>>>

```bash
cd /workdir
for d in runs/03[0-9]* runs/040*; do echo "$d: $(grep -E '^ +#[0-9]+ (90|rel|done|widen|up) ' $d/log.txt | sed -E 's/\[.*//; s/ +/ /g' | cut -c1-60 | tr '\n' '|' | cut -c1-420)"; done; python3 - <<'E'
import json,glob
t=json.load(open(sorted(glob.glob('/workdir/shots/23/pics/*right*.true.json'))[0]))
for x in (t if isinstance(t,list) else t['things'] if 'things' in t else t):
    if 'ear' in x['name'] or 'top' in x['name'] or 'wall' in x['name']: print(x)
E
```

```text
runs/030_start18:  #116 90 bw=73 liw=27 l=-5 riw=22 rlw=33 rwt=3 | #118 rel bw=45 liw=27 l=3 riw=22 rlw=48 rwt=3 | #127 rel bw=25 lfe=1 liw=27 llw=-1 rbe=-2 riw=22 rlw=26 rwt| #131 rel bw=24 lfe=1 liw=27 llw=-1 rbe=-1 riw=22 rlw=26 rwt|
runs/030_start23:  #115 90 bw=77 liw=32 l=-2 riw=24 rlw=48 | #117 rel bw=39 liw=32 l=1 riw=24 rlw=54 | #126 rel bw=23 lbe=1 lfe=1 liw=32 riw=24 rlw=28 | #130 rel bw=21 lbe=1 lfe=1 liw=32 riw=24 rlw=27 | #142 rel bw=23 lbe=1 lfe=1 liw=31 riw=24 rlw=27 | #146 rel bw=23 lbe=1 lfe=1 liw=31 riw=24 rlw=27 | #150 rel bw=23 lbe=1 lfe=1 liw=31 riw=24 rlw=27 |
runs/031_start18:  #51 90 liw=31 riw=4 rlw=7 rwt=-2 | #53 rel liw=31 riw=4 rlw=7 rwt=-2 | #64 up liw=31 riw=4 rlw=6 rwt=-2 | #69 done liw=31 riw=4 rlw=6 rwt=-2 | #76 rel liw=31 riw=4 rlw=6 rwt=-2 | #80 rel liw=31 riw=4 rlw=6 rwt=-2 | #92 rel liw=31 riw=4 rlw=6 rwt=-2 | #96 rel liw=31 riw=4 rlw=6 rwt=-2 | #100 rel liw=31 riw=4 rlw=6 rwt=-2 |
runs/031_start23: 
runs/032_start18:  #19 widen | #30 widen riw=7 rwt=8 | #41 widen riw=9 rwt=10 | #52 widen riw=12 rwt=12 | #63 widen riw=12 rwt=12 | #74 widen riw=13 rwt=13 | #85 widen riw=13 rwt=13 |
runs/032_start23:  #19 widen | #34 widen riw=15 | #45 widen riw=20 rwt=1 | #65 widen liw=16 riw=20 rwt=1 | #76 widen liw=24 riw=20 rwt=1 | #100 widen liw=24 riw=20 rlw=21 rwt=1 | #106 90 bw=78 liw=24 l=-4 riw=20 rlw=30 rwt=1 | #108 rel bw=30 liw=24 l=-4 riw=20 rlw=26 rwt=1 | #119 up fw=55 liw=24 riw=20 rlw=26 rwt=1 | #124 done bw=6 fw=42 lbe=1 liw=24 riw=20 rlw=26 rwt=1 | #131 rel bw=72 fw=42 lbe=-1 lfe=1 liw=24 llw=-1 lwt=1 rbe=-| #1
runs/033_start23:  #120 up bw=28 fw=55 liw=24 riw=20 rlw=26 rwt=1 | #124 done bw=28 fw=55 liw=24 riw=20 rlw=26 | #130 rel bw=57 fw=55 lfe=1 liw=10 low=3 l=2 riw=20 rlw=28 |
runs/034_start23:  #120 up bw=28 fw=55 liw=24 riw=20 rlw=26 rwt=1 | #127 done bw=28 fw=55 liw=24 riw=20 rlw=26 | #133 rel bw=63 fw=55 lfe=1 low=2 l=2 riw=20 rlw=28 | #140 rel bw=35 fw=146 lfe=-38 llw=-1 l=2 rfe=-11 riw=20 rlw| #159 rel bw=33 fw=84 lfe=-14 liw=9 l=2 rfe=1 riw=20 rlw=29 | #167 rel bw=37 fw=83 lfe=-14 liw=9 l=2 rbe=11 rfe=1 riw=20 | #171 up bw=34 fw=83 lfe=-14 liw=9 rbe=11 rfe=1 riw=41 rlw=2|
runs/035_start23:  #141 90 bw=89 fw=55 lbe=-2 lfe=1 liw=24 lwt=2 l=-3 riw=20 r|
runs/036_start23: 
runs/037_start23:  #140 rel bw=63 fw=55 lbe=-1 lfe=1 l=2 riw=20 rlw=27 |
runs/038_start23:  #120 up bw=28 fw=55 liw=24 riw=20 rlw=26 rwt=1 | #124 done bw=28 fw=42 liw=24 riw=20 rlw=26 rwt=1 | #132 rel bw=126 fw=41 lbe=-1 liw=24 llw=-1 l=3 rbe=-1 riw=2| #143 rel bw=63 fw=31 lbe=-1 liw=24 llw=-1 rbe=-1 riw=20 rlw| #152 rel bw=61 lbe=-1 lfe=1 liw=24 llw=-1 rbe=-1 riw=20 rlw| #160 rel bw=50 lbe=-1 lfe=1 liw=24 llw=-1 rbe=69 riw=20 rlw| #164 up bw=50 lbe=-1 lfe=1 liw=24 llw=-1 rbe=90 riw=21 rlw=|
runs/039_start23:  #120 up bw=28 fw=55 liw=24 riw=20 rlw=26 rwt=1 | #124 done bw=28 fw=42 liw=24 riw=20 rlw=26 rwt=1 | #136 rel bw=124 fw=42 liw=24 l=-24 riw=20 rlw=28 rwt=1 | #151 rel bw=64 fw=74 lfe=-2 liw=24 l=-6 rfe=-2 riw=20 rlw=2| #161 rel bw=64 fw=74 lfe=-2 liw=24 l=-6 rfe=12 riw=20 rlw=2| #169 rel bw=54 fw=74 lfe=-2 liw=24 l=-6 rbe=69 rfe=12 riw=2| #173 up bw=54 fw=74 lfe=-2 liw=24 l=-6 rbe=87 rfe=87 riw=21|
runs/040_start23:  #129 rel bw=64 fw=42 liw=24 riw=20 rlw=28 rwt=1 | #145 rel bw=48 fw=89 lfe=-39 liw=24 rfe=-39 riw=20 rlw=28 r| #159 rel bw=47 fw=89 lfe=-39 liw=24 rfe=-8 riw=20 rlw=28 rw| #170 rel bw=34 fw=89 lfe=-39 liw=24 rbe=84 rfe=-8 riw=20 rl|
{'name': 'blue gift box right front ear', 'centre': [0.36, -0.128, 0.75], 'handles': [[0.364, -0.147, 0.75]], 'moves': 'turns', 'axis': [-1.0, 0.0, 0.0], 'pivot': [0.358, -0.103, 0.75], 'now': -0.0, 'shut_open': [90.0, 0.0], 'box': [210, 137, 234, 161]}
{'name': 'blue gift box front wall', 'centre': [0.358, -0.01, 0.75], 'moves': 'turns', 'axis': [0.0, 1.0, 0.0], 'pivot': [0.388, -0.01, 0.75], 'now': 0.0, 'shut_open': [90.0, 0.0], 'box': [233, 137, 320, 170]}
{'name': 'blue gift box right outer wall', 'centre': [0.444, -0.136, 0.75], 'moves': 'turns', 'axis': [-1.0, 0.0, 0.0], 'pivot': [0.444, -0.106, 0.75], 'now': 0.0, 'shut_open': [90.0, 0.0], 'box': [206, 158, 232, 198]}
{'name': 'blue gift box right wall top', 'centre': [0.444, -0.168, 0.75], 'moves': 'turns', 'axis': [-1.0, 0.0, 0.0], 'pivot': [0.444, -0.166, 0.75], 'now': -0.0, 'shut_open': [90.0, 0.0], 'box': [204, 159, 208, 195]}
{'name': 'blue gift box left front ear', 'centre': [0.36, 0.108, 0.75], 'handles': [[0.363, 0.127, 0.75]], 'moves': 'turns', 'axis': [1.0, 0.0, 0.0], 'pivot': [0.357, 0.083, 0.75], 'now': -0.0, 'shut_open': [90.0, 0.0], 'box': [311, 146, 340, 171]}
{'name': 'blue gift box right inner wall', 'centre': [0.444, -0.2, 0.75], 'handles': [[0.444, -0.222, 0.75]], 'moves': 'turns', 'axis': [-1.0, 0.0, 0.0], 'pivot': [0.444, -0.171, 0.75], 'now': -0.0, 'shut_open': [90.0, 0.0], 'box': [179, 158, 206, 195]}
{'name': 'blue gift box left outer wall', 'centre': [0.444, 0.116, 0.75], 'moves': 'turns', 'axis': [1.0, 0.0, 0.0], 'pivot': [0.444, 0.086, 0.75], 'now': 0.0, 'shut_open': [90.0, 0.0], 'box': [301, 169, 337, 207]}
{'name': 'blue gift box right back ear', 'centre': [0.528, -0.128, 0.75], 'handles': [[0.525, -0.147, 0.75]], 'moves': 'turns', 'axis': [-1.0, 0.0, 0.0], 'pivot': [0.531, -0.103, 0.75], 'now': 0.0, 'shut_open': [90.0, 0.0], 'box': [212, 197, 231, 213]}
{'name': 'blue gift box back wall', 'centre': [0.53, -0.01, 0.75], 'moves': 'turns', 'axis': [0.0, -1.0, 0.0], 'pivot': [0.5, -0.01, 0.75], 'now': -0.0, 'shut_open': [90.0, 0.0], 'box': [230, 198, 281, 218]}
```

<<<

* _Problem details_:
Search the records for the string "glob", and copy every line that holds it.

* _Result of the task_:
import json,glob
t=json.load(open(sorted(glob.glob('/workdir/shots/23/pics/*right*.true.json'))[0]))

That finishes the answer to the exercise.